Elle soutient que le devis du 09 juillet 2019 a été signé dans le cadre d’un démarchage à domicile, et que M. [E] a violé la législation d’ordre public sur les contrats conclus hors établissement, toutes les mentions obligatoires n’y figurant pas, et qu’en conséquence, le marché de travaux objet du devis du 09 juillet 2019 est nul.
Subsidiairement, elle soutient qu’il doit être résolu en raison des dommages causés par l’entrepreneur lors de la réalisation des travaux prévus par le devis du 14 mars 2019, travaux exécutés les 29, 30 et 31 octobre 2019, soit postérieurement à la date du deuxième devis, et de la violence morale exercée sur elle par M. [E].

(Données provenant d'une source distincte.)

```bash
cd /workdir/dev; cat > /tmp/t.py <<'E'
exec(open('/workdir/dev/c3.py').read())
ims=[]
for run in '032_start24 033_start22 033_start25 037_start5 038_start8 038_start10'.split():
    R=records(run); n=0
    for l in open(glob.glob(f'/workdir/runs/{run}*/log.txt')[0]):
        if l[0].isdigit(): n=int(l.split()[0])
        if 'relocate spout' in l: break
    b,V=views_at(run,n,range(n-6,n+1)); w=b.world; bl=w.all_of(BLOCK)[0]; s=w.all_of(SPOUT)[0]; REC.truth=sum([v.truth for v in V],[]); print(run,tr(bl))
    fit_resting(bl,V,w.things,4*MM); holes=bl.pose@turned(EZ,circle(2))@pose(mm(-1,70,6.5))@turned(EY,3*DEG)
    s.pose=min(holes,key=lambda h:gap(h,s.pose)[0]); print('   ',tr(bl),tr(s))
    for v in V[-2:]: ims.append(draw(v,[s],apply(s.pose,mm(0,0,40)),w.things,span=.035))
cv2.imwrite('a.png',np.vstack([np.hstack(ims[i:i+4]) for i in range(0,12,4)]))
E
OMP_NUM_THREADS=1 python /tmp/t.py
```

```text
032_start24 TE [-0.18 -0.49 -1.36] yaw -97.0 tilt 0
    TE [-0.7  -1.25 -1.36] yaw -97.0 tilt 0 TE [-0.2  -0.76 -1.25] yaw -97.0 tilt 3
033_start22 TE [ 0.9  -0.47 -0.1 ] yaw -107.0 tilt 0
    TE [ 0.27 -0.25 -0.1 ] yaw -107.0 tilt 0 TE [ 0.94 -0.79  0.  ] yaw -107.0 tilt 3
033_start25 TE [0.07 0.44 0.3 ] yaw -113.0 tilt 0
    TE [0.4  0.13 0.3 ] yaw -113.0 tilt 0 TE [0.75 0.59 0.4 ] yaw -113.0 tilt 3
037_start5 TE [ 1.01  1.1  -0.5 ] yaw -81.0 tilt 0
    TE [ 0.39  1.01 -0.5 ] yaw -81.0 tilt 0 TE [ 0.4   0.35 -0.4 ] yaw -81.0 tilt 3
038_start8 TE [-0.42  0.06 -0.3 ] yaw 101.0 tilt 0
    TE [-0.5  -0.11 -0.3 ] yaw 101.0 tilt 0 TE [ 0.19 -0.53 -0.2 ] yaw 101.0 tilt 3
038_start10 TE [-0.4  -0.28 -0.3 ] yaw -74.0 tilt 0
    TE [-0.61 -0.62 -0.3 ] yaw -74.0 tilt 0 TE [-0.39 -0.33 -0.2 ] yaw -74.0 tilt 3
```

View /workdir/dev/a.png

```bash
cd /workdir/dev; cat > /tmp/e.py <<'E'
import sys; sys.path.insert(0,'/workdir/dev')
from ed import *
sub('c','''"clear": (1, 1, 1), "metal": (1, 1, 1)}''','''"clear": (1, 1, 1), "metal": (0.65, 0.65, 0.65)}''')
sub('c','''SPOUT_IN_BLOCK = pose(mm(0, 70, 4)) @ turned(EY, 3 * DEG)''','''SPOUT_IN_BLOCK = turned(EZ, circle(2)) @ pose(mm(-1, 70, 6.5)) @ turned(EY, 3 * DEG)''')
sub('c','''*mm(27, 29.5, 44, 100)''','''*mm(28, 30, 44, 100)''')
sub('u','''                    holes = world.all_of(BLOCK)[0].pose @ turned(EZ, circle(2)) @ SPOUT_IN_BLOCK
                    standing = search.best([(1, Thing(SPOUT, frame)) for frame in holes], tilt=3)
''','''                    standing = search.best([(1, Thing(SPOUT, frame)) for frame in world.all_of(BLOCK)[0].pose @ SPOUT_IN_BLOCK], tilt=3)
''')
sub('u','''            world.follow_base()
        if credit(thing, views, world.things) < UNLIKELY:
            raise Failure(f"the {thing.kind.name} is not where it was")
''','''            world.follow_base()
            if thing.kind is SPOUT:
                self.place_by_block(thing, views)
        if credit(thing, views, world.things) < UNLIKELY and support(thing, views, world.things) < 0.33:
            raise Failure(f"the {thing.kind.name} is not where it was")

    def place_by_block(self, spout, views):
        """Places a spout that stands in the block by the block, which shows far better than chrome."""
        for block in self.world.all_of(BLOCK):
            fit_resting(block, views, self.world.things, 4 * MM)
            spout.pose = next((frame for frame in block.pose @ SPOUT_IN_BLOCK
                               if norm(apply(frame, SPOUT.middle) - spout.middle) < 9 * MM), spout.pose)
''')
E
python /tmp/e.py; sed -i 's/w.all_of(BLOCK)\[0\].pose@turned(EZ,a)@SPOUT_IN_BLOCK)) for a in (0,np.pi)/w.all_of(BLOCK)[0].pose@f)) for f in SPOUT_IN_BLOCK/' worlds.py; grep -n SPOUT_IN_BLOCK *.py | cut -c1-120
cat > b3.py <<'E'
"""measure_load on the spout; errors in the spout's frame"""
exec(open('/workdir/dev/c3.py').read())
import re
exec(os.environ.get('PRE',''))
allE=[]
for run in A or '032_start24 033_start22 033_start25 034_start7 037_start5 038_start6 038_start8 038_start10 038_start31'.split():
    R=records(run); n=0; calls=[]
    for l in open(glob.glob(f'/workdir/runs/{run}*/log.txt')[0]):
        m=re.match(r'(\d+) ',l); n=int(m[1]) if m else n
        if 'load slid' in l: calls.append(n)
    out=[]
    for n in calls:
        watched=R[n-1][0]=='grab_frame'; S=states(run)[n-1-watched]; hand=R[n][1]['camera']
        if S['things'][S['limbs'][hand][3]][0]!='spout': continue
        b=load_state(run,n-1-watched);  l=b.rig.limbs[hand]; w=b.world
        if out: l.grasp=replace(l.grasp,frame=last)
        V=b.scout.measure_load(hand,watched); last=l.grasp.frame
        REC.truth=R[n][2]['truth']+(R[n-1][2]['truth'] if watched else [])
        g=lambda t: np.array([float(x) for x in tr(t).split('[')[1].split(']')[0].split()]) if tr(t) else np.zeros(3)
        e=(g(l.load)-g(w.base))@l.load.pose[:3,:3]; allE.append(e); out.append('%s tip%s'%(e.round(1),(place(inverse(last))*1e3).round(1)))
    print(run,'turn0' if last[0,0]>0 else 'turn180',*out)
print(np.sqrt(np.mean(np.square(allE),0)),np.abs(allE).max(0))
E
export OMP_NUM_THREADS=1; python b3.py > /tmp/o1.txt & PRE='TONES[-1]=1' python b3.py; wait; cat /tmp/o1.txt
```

Très subsidiairement, sur le préjudice, elle soutient que l’entrepreneur ne rapporte pas la preuve du montant du bénéfice net qu’il aurait perdu du fait de l’absence de réalisation des travaux.
Par ailleurs, elle soutient que M. [E] a un trop perçu relatif au marché du 14 mars 2019 car il s’agissait d’un marché à forfait pour lequel aucun supplément n’était prévu, et car elle n’a pas accepté de travaux supplémentaires.
Dans ses dernières conclusions transmises par voie électronique le 24 août 2021, M. [N] [E], intimé, demande à la cour, au visa de l’article 1231-1 du code civil, de :
Rejetant toutes conclusions contraires,
— condamner Mme [T] à lui payer la somme de 10.514,21 euros au titre du préjudice subi par le défaut d’exécution du chantier, outre celle de 2 000 euros à titre de dommages-intérêts pour résistance abusive, et 2 000 euros en application de l’article 700 du code de procédure civile ainsi que les entiers dépens.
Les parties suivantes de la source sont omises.